The Save to Audio feature converts text to a high-quality MP3 file you can keep, share or listen to on the move. Two key things to know about it:
- High audio resolution. The saved MP3 sound quality is excellent — clear voice rendering, good dynamic range, and minimal compression artefacts.
- Two ways to save. Save audio either directly from a Microsoft Word document, or from any text on the Windows clipboard — so you can save to MP3 from any application, not just Word.
Save from the clipboard (any application)
This is the most flexible method — works with any text from any Windows app:
- In any application, select the text you want to convert and copy it to the clipboard (Ctrl+C)
- Click the More button on the Readable toolbar
- Choose Save to Audio File from the dropdown
- Confirm the source as the clipboard (the dialog detects there is text in the clipboard)
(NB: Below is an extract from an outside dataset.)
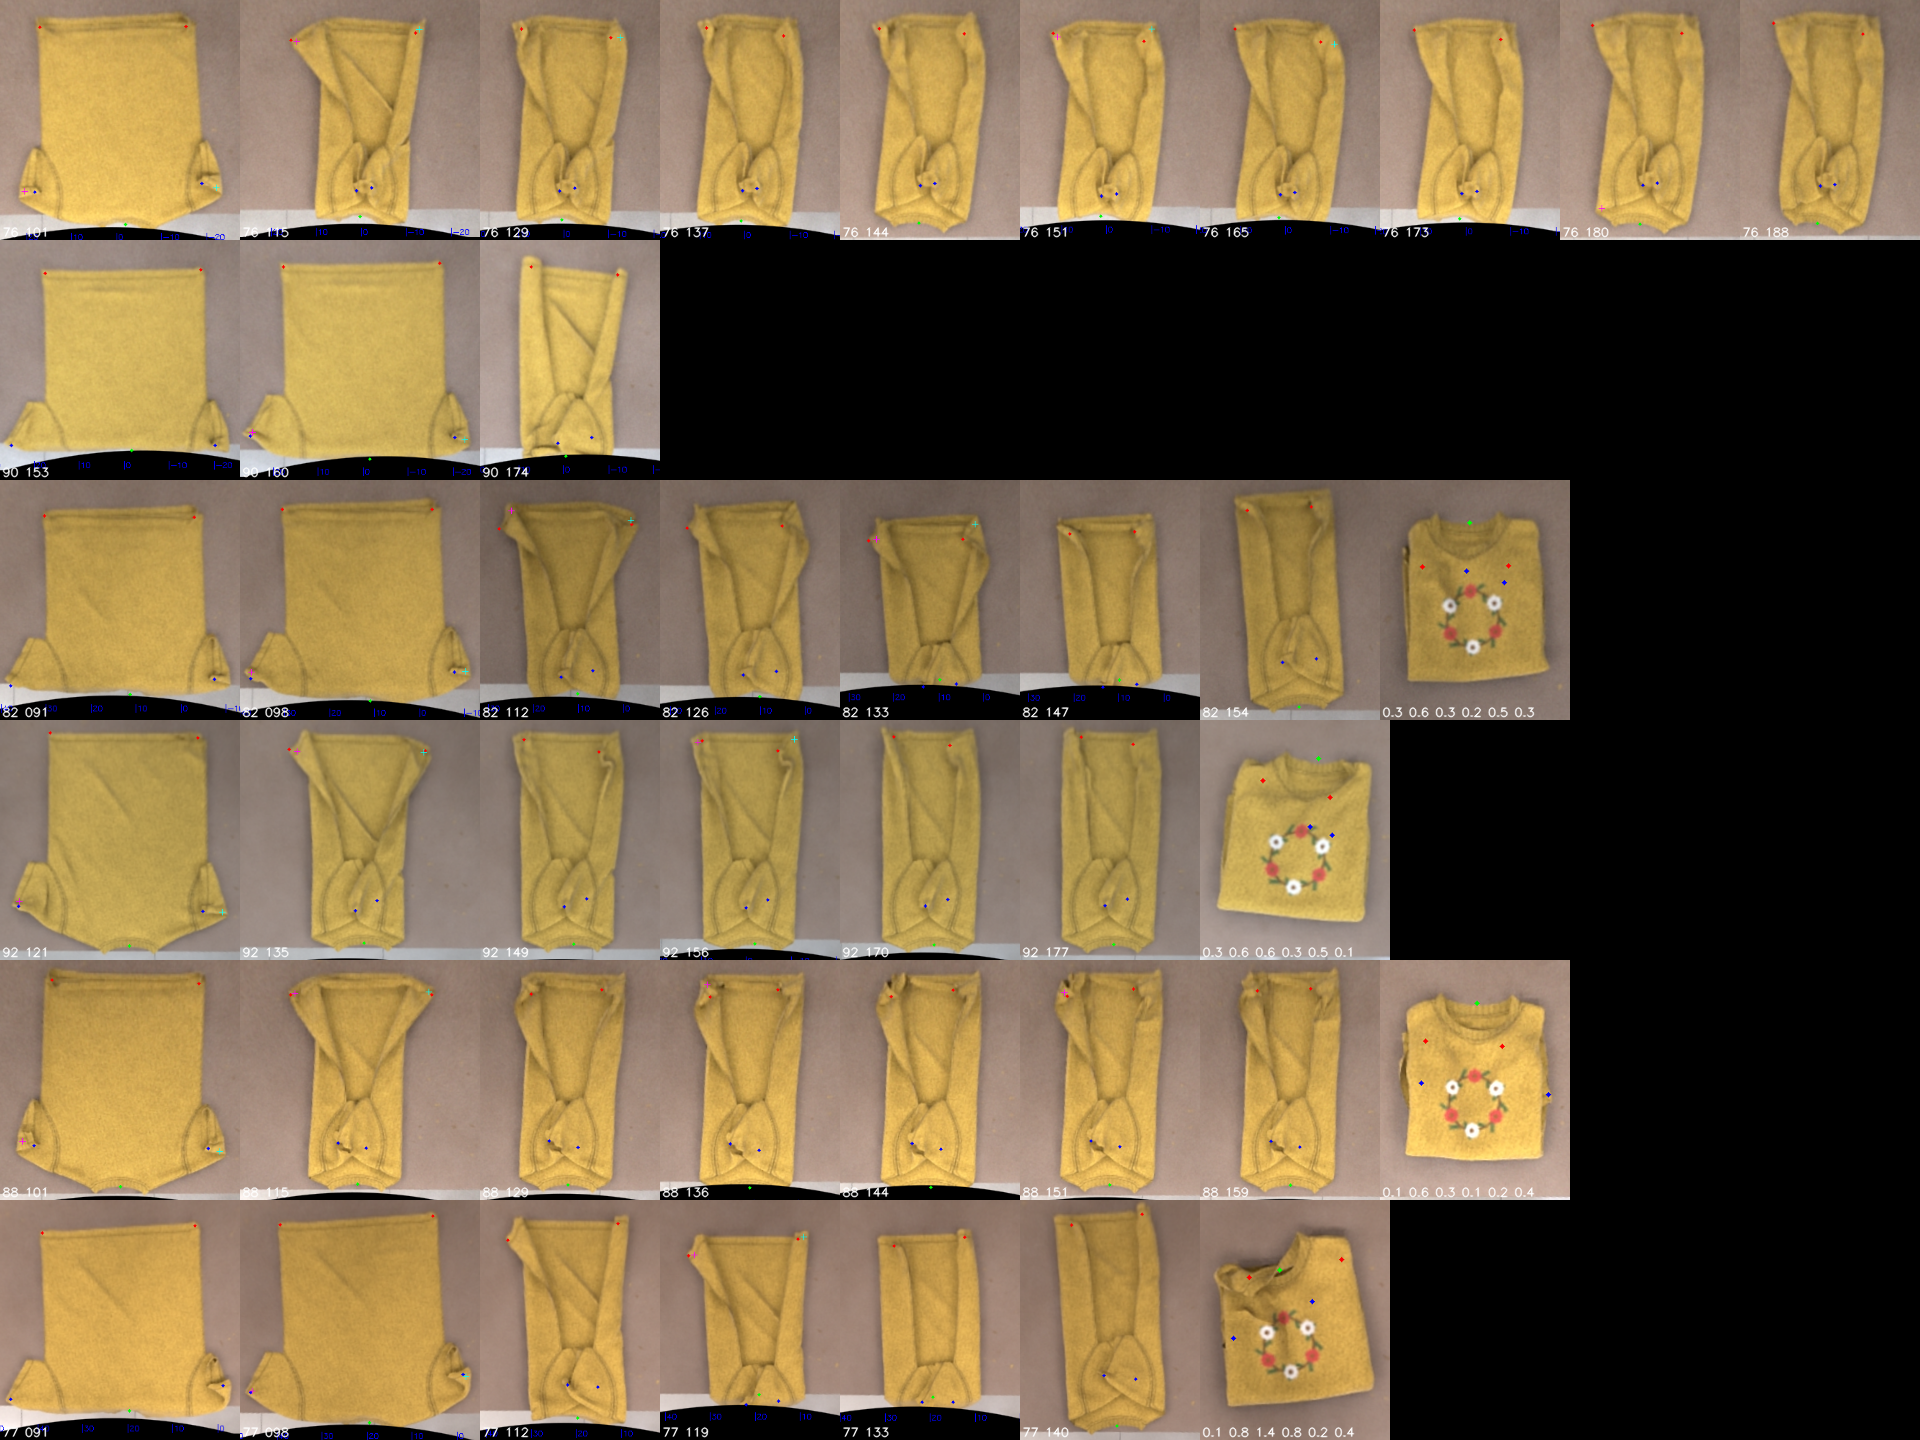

- Choose where to save the MP3 file and confirm
- Readable converts the text to audio and saves the MP3 to your chosen location
Save directly from Microsoft Word
If you are already in a Word document, you can save the whole document or a selection without going via the clipboard:
- Open the document in Microsoft Word
- Optional: select a portion of the document if you only want to save part of it
- Click the More button on the Readable toolbar
- Choose Save to Audio File
- The dialog detects you are in Word and offers the document (or selection) as the source
- Choose where to save and confirm
Hear a sample
Below is a 27-second clip of part of this page, exported by Readable using the Sonia voice. Click play to hear what your saved MP3 will sound like:
Voice and quality settings
The MP3 is generated using Readable's currently selected voice. Before saving:
- Pick the voice you want for the recording — this can be different from the voice you use for everyday reading
- Check the speed — for downloadable audio, slightly slower than your everyday reading speed often produces a more listenable recording
The saved MP3 is high-resolution audio suitable for headphones, in-car listening, or sharing with others.
What gets saved
The MP3 contains the spoken text only. Any formatting (bold, italics, headings, tables) is read in the standard way — for example, table cells are read row-by-row. Images are skipped. Footnotes are read in line where they appear.
Use cases
- Study material on the move. Convert chapters of textbooks or research papers into MP3 for the commute, gym or walk.
- Auditory proofreading. Save your own writing as MP3 and listen back later to catch issues you would skim past visually.
- Sharing. Email or message audio versions of long documents to family members or colleagues who would rather listen than read.
- Accessibility. Generate audio versions of documents for people with vision difficulties, who can then play them on any standard MP3 device.